The first sentence should read: The book says that instructions with two operands (such as mov) have at most one "segment register" operand. No, it's okay. So mov mem, imm; no problem.

> 2. Number of eight-bit machines with +0, -0: The original codes are: 00000000, 10000000
The inverse is: 00000000, 11111111. I can understand. Isn't the complement of negative numbers plus the sign bit plus one? Then -0 should be: 110000000 (a total of 9 digits cannot be represented by eight as a machine number). Why does the book say that the complement of -0 is 00000000 (8 bits)? In addition, the inverse of -128 is 101111111 (because it is 9 bits, the 8-bit machine code cannot represent the inverse of -128), then the complement is changed to the inverse plus one.
11000000 (also 9 digits) Why is the book equal to 10000000 (8 digits)?

0 has no positive or negative points.

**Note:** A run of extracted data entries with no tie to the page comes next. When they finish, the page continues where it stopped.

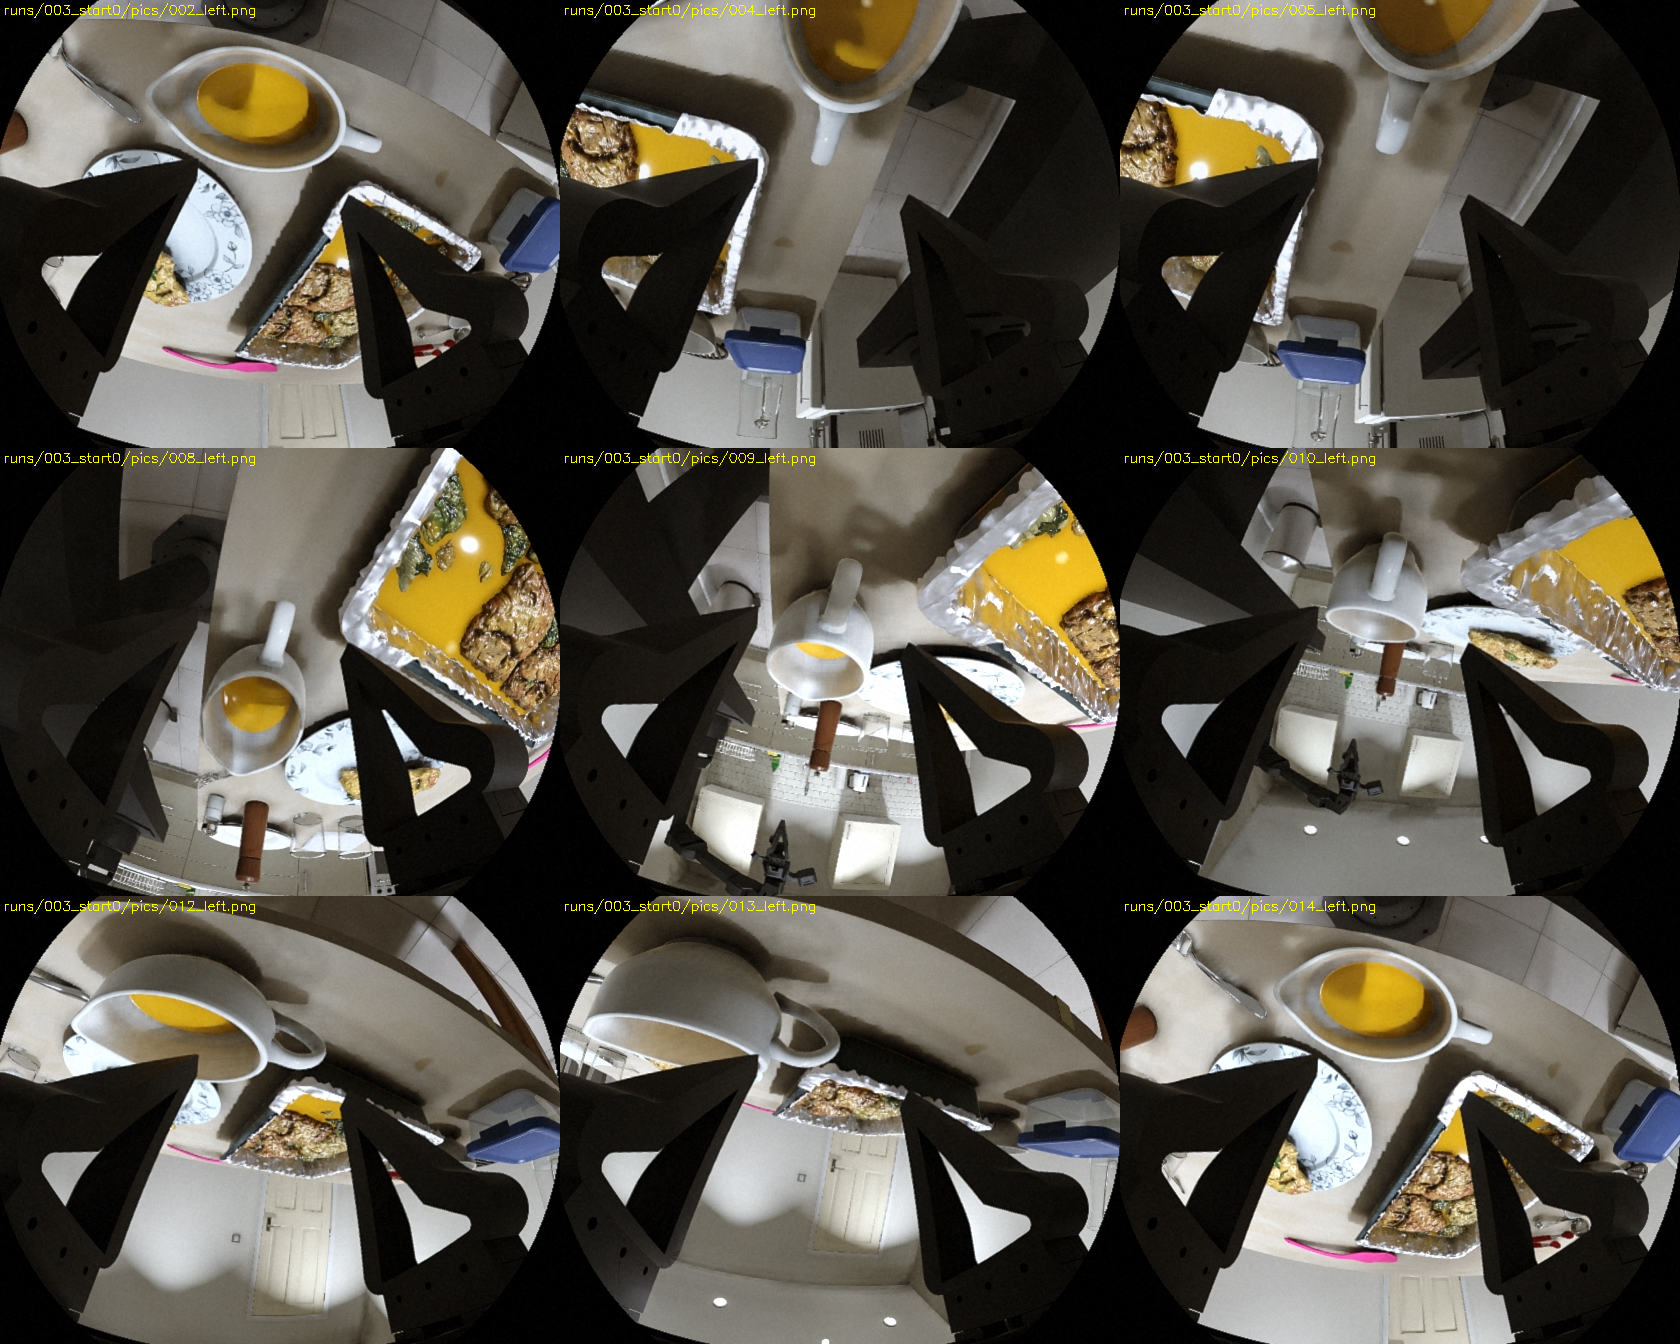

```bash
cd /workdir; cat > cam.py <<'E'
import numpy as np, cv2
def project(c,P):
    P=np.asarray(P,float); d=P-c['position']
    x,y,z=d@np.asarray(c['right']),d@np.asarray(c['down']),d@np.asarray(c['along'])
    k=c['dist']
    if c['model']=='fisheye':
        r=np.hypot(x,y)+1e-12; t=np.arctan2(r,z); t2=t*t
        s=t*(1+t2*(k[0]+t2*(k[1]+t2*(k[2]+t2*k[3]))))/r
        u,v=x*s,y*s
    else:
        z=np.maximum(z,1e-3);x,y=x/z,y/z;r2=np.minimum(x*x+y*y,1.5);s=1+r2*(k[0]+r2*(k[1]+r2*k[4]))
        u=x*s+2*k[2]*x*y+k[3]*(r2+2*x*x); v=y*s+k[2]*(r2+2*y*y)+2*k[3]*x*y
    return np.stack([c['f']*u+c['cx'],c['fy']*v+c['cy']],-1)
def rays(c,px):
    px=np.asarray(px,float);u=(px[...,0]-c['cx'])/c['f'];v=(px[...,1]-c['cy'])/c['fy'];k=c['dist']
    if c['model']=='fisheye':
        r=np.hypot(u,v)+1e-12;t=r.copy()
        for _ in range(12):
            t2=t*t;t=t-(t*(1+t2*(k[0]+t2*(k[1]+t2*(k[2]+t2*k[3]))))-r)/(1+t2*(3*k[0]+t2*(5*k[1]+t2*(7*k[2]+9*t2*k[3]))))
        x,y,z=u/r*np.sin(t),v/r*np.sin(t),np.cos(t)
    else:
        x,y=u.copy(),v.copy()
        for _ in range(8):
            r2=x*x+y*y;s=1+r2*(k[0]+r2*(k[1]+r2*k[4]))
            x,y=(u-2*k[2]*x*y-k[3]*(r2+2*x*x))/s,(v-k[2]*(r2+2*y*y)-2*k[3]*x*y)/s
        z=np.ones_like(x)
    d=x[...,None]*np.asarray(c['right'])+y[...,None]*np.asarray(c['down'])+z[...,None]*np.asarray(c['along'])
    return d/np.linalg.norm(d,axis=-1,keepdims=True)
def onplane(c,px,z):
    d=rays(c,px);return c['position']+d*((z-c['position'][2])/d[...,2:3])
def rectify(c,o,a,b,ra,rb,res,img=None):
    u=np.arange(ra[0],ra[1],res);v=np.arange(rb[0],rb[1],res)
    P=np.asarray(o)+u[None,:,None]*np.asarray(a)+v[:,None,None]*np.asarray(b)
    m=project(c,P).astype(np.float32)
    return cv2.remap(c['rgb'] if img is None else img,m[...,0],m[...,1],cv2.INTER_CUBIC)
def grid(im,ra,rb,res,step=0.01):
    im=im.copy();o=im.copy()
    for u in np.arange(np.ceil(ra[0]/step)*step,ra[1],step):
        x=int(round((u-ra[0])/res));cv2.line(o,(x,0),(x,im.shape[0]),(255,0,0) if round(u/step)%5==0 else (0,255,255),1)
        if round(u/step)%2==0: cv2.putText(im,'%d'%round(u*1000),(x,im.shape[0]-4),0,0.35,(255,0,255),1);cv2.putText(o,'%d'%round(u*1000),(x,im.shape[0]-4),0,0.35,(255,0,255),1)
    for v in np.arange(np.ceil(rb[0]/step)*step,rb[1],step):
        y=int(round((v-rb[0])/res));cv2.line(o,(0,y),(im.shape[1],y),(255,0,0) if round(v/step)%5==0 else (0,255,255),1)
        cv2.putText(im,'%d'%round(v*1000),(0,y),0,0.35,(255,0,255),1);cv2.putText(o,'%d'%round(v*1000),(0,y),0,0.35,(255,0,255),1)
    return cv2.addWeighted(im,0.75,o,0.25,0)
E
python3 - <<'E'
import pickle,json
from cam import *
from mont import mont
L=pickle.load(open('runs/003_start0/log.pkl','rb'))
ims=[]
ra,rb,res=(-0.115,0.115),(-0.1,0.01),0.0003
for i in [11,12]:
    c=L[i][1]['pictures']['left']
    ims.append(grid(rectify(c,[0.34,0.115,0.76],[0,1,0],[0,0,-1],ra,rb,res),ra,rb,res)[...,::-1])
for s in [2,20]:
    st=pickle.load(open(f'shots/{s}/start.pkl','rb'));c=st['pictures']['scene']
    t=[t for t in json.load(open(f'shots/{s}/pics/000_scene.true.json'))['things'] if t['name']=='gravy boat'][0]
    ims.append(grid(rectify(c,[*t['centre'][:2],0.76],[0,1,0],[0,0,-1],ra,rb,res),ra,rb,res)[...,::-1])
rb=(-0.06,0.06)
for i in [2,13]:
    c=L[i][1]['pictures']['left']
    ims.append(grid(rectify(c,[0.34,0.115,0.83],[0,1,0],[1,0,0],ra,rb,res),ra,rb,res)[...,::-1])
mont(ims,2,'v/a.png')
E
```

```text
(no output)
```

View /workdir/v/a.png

If you want to divide it, it should be classified as a range of positive numbers.
128 is represented as a 9-bit binary number: 1 0000 0000, so the largest positive number that 8 bits can represent is 1111 1111, and the inverse of -128 is the binary number of 128: 1 0000 0000, the result is: 0 1111 1111. Take 8 bits, that is, 1111 1111, 1111 1111 + 1 = 1 0000 000 0.8. The two's complement is the lower eight bits of 1 0000 0000, which is 0000 0000.

> 3. mov ax, [ax, bx]
What addressing method does the above instruction use for the source operand?
If you use MASM, it means that the sum of the values ​​of the two registers AX and BX is used as the address of the memory operand, and the value in this memory address is paid to AX. It belongs to special register indirect addressing, which can also be called indexed addressing.

> 4. Do constants take up memory?
Not occupied.

> 5.mov al, c0h
  add al, al
After executing the above statement, al = 80h but c0h + c0h should be equal to 180h
So is the impact on the flag bit 80h or 180h? ?
 1010 0000
+1010 0000
----------
J 0100 0000
"J" represents the carry from the eighth bit to the ninth bit. After ADD AL, AL, AL = 0100 0000b, that is, 80H. Both the result and the carry generated by the operation have an effect on the flag register, so it is 180h that affects the flag bit.